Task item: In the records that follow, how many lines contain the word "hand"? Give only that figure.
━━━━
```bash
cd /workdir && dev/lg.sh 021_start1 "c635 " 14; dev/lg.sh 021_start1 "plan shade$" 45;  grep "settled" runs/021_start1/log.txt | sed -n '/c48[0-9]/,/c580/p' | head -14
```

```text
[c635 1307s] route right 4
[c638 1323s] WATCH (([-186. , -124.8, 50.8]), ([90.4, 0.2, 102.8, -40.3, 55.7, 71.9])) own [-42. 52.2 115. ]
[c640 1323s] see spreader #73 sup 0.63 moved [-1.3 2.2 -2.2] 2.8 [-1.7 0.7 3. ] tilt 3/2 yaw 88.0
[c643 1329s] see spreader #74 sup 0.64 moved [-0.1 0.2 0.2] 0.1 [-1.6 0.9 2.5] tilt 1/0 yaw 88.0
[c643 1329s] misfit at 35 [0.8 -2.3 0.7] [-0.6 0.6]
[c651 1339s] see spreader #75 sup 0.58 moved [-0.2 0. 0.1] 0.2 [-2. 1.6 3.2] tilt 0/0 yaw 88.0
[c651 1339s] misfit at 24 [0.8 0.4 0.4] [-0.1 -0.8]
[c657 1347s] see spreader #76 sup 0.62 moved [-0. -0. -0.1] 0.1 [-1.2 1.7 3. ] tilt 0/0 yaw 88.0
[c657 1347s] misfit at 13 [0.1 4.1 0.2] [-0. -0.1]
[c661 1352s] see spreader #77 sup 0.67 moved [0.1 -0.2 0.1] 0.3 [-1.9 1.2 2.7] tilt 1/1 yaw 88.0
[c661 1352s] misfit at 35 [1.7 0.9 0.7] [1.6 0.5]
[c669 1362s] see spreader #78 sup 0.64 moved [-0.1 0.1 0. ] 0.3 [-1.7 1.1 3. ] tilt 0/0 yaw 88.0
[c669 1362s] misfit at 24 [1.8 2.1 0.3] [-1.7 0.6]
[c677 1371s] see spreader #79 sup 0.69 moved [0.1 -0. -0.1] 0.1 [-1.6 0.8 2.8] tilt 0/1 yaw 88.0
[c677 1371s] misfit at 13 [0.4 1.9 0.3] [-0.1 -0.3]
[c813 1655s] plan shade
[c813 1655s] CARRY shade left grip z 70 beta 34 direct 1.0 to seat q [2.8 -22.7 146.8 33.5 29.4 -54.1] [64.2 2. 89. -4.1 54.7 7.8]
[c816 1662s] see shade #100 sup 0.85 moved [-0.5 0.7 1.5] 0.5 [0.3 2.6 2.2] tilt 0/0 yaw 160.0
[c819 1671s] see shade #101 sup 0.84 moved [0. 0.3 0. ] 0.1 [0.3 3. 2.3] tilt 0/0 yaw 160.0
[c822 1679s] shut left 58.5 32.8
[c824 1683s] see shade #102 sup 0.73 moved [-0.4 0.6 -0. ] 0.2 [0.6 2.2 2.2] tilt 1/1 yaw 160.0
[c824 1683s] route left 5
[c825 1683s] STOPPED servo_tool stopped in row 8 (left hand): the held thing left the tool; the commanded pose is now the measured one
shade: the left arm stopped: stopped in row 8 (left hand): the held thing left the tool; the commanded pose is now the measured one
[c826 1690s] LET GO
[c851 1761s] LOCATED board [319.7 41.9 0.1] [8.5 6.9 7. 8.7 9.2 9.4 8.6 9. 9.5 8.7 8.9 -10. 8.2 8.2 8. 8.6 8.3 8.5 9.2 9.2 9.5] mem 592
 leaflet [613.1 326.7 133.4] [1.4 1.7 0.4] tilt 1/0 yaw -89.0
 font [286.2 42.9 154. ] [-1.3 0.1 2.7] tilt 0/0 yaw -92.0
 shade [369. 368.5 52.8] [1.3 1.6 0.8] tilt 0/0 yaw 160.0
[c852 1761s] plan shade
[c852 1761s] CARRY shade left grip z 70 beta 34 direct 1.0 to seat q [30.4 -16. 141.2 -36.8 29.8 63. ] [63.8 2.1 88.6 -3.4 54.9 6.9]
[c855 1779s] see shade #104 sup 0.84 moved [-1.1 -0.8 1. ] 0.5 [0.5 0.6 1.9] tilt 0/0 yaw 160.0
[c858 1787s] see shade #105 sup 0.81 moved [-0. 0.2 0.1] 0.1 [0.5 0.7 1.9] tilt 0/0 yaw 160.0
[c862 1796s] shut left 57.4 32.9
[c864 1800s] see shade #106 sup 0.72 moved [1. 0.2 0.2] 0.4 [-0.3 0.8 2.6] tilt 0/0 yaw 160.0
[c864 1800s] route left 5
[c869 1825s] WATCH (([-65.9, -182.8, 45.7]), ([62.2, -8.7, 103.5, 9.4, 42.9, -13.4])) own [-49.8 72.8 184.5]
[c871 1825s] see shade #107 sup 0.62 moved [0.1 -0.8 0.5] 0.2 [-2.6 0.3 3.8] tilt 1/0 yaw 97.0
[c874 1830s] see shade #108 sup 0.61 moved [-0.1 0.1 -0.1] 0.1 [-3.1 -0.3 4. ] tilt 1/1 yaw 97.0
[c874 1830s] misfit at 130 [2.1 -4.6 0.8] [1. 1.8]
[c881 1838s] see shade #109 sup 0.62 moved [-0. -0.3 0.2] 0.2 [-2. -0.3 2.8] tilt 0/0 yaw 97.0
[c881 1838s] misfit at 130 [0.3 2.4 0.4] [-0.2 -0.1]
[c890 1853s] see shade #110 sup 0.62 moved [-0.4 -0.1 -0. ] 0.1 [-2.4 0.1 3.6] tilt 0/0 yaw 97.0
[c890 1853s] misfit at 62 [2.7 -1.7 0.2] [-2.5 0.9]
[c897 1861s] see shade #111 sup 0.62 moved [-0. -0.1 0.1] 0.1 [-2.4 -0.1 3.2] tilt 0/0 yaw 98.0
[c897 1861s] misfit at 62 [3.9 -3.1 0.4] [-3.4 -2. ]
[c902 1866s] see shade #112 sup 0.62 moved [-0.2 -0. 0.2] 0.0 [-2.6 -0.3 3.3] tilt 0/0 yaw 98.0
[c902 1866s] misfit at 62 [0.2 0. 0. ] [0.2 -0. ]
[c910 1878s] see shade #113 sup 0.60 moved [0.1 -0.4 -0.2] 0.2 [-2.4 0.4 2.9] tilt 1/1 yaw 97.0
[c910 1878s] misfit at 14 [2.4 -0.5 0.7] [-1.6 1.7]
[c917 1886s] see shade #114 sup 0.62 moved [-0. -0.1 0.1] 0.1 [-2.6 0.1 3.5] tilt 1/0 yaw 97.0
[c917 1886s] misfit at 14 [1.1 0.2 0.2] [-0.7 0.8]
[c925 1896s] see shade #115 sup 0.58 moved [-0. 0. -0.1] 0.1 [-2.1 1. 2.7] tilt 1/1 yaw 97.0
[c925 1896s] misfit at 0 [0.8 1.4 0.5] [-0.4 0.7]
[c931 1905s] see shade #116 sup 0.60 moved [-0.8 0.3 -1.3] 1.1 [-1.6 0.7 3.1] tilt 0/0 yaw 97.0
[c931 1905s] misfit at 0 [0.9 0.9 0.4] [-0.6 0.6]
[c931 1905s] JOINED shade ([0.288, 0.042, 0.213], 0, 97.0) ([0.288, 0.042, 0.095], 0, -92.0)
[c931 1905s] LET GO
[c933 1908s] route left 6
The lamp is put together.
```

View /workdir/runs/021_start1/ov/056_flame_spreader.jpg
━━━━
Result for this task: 2